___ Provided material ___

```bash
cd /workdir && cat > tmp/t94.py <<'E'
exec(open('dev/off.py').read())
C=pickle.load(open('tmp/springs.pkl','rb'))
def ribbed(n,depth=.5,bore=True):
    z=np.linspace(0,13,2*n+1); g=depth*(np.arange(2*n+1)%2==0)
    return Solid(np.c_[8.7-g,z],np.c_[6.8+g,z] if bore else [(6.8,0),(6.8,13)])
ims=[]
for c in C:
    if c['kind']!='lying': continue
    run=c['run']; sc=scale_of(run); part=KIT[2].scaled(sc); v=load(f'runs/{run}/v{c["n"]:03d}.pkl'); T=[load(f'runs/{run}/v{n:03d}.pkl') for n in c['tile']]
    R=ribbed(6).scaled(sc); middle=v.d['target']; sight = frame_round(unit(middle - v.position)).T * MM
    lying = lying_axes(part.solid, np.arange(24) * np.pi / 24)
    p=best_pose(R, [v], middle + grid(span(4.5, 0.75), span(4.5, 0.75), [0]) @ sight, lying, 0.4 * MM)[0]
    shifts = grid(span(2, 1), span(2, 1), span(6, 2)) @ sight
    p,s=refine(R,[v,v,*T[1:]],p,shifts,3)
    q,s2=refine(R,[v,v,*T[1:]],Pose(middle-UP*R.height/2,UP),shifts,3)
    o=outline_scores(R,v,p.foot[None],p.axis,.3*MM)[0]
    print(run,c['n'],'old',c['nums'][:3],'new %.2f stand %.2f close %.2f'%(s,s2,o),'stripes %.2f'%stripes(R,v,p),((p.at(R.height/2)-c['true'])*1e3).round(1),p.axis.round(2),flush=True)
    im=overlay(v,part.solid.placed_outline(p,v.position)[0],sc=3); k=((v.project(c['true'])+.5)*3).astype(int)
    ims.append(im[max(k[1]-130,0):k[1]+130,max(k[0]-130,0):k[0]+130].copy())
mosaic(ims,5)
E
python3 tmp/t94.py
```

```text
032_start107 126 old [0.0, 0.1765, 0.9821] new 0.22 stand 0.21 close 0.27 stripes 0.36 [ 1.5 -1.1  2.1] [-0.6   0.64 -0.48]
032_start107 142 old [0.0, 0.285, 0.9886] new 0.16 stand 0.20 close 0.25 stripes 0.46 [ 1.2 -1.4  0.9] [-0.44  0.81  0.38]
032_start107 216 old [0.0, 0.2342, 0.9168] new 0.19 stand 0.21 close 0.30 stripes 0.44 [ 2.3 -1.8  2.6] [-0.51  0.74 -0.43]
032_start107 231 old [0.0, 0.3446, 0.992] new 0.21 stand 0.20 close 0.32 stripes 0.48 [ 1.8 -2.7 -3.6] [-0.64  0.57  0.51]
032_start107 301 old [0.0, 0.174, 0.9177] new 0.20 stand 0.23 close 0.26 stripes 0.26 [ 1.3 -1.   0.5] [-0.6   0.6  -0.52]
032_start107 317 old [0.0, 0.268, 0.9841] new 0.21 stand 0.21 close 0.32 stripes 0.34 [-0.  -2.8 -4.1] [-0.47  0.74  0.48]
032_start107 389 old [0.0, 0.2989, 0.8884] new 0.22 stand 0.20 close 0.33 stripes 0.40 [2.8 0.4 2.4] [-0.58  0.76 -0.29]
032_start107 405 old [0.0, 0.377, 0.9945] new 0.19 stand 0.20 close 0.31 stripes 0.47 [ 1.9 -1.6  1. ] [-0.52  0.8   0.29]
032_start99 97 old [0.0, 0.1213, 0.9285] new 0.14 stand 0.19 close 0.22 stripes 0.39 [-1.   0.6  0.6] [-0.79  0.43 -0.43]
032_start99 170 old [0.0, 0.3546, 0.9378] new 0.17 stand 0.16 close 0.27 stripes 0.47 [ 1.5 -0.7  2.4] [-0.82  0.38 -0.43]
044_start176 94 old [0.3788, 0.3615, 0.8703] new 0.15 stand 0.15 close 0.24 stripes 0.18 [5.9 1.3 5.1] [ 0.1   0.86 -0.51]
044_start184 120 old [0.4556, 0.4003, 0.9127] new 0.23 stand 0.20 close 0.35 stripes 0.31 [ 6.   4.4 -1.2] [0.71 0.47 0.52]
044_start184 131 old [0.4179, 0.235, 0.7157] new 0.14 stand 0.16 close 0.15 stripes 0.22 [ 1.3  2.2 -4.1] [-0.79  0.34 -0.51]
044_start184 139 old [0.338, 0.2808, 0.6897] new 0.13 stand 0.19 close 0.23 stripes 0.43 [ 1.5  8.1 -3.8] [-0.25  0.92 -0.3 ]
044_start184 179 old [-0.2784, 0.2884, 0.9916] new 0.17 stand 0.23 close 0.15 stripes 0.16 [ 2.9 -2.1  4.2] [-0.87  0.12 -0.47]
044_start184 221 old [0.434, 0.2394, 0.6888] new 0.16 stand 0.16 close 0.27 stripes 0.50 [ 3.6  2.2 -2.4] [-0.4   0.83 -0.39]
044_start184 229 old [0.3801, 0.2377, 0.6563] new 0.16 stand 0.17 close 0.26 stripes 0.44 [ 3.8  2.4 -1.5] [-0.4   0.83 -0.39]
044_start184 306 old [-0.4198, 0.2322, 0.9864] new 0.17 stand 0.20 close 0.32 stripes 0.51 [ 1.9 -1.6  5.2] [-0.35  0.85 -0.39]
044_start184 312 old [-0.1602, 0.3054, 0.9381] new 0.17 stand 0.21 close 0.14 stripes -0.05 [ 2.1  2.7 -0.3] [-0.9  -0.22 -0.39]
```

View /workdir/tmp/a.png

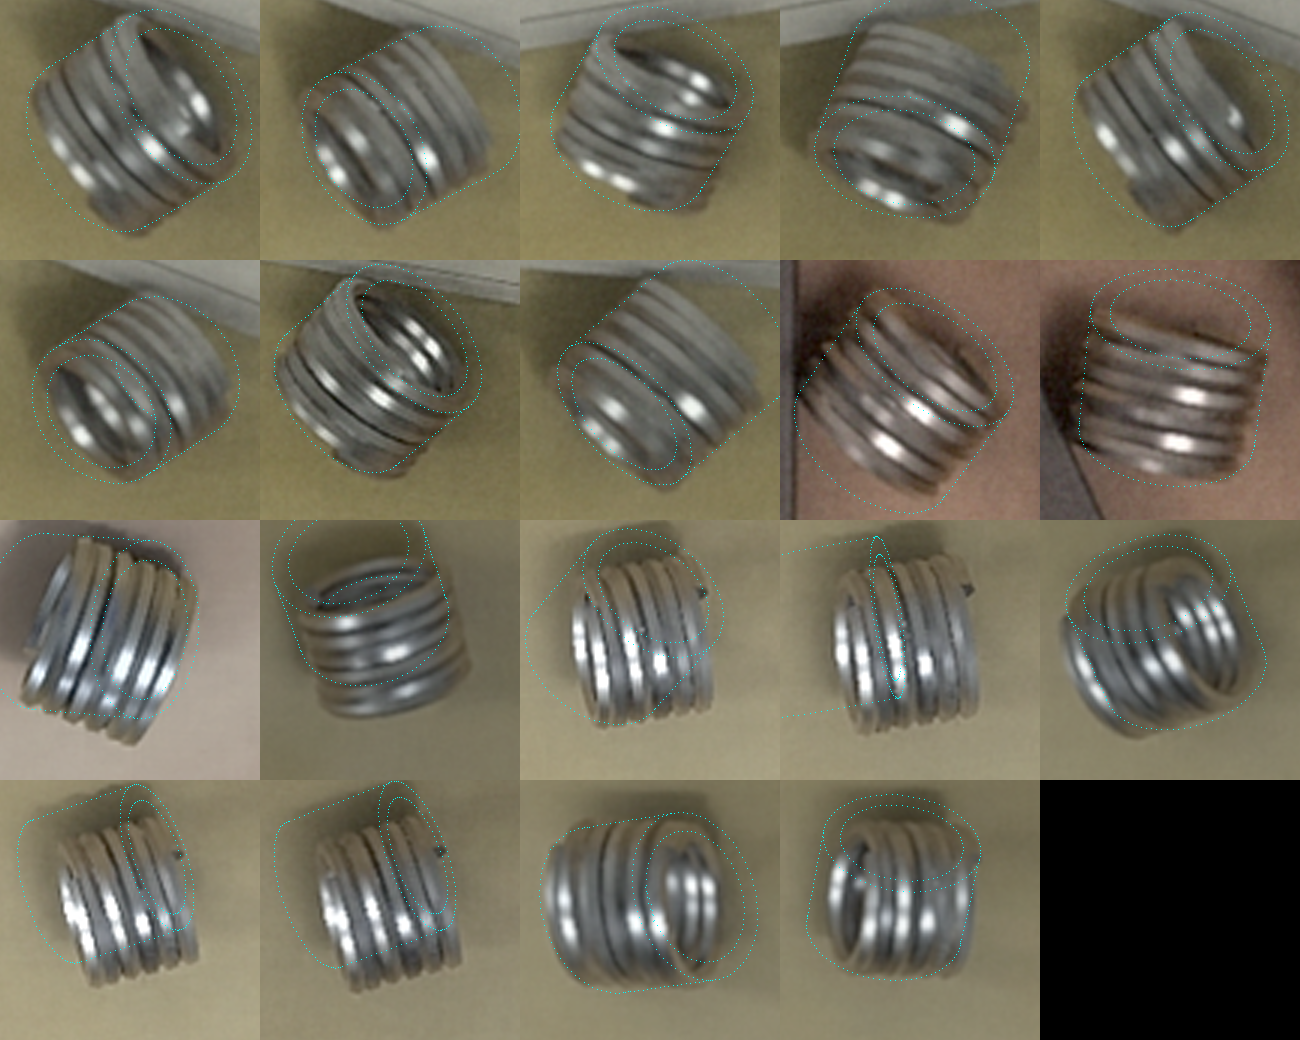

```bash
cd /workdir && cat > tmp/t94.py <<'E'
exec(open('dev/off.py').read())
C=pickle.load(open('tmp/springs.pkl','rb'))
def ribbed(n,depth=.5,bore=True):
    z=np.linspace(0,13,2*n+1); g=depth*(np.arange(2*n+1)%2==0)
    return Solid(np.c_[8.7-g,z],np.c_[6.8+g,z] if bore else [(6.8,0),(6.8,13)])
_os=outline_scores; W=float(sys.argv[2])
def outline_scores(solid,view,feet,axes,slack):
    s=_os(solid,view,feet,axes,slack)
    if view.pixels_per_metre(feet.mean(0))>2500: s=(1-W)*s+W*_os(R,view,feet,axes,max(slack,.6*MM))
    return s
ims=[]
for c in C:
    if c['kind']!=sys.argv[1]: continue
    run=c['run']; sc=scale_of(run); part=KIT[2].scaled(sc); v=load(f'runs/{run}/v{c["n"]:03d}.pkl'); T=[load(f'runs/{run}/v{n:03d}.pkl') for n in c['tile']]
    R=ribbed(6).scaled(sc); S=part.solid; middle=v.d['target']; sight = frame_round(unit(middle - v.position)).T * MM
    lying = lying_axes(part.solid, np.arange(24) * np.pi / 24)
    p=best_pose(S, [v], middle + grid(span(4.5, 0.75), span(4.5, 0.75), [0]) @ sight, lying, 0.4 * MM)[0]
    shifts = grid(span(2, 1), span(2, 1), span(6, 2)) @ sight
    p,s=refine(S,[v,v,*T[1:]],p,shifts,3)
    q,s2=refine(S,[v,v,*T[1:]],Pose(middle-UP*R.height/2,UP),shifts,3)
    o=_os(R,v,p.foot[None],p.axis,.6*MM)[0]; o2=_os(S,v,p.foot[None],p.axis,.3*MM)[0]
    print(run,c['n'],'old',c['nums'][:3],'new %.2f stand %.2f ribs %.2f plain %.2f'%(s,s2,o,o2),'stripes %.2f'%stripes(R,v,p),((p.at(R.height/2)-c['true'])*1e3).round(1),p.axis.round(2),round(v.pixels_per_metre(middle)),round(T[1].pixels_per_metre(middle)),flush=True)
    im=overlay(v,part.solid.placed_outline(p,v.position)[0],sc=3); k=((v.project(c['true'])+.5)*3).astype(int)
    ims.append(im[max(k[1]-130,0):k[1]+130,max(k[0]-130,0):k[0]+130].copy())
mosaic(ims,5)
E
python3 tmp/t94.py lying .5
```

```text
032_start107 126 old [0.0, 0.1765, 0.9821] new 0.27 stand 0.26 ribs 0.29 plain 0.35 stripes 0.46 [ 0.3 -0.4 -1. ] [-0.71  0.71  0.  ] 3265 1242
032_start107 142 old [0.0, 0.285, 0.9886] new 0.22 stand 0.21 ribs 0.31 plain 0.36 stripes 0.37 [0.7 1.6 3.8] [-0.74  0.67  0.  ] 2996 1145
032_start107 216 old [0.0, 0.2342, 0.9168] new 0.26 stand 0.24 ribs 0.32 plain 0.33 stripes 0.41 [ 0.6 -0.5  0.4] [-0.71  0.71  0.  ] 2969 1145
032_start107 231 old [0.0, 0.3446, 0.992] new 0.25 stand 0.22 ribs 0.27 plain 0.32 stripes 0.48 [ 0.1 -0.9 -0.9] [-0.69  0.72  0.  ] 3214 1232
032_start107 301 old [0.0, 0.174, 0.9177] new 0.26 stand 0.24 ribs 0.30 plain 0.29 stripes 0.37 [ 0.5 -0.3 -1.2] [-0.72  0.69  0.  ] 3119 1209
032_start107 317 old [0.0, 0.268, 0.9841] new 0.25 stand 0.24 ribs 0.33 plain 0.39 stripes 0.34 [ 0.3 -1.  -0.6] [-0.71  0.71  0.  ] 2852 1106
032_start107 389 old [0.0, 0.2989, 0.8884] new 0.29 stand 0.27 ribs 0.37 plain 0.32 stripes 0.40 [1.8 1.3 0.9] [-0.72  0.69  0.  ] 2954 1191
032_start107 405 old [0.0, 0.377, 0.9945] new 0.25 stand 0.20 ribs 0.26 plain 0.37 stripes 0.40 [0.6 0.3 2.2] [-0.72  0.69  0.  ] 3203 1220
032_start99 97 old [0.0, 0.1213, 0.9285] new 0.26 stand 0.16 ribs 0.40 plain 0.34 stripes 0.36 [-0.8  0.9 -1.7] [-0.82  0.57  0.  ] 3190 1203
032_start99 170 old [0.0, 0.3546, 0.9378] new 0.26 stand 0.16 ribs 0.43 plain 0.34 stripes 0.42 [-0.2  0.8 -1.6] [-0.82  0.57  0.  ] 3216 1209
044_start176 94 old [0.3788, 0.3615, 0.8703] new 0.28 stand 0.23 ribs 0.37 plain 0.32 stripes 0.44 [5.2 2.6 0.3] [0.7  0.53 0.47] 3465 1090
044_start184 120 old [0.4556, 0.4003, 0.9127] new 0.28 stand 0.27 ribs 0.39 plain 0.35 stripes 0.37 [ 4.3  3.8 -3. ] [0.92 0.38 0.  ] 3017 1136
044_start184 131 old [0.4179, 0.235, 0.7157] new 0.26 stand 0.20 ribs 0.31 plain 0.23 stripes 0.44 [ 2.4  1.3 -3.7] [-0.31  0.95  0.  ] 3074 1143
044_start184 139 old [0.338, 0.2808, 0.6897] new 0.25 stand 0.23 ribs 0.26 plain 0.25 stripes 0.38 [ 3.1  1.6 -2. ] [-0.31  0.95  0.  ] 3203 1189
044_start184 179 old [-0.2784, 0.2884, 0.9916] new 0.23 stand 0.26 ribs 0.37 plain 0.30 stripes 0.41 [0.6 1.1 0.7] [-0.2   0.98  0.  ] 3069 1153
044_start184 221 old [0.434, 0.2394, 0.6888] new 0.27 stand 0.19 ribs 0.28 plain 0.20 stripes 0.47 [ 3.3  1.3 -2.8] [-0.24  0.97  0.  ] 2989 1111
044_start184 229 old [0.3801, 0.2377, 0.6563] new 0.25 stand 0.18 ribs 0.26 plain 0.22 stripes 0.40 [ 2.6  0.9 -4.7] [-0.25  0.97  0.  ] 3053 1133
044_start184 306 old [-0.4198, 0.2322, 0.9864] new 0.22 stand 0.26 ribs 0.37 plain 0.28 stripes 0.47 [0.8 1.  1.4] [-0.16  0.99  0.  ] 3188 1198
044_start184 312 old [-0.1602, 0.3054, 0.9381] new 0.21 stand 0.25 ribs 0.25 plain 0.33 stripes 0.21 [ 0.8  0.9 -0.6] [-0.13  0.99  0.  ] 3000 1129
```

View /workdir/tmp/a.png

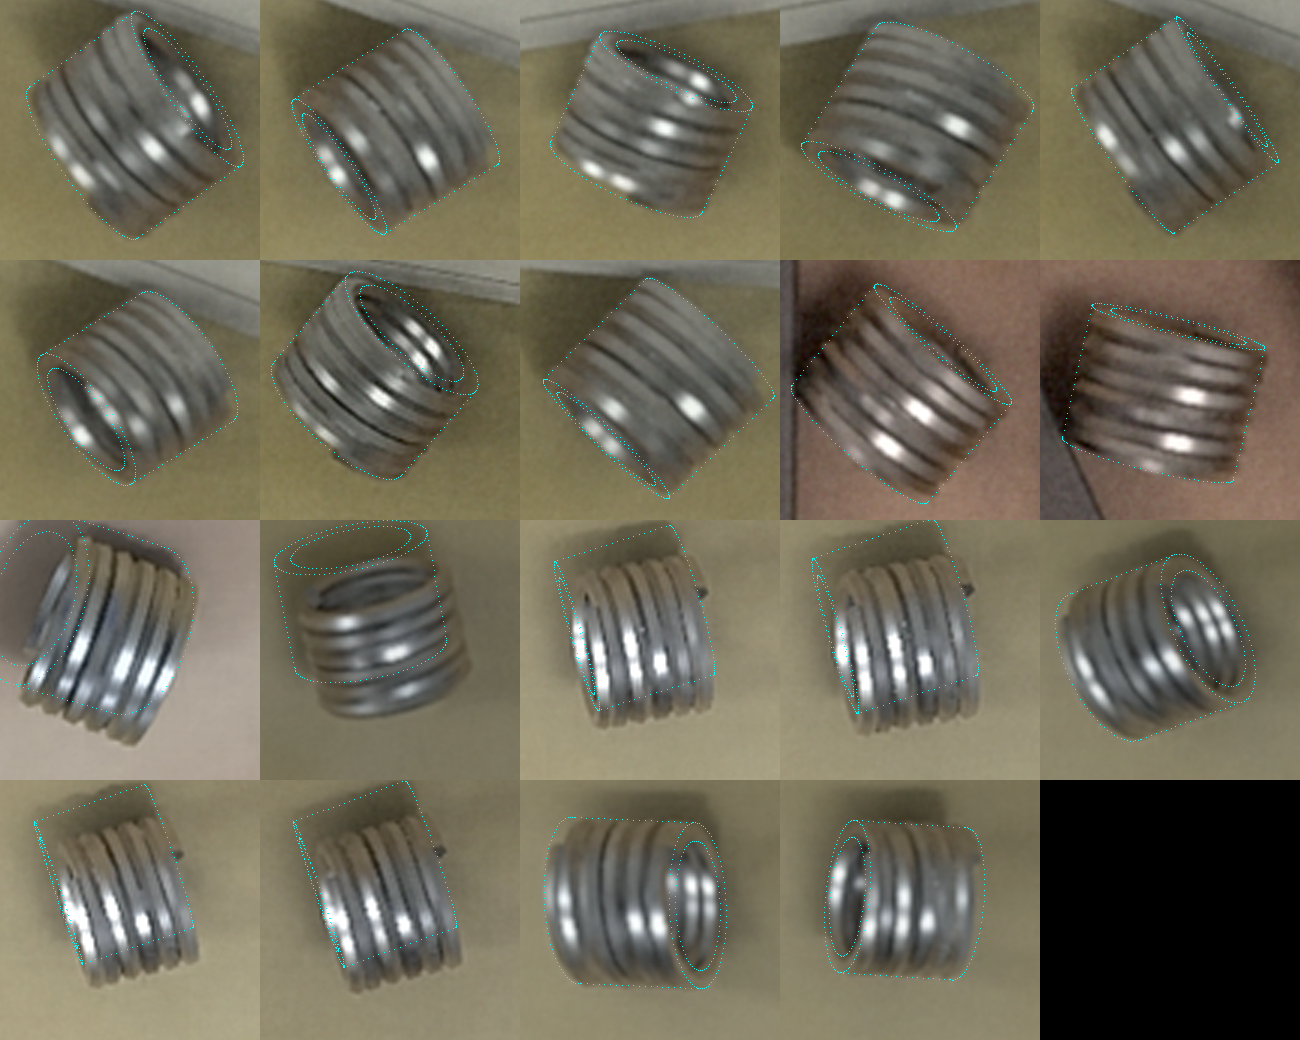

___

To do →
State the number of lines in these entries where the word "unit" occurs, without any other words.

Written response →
2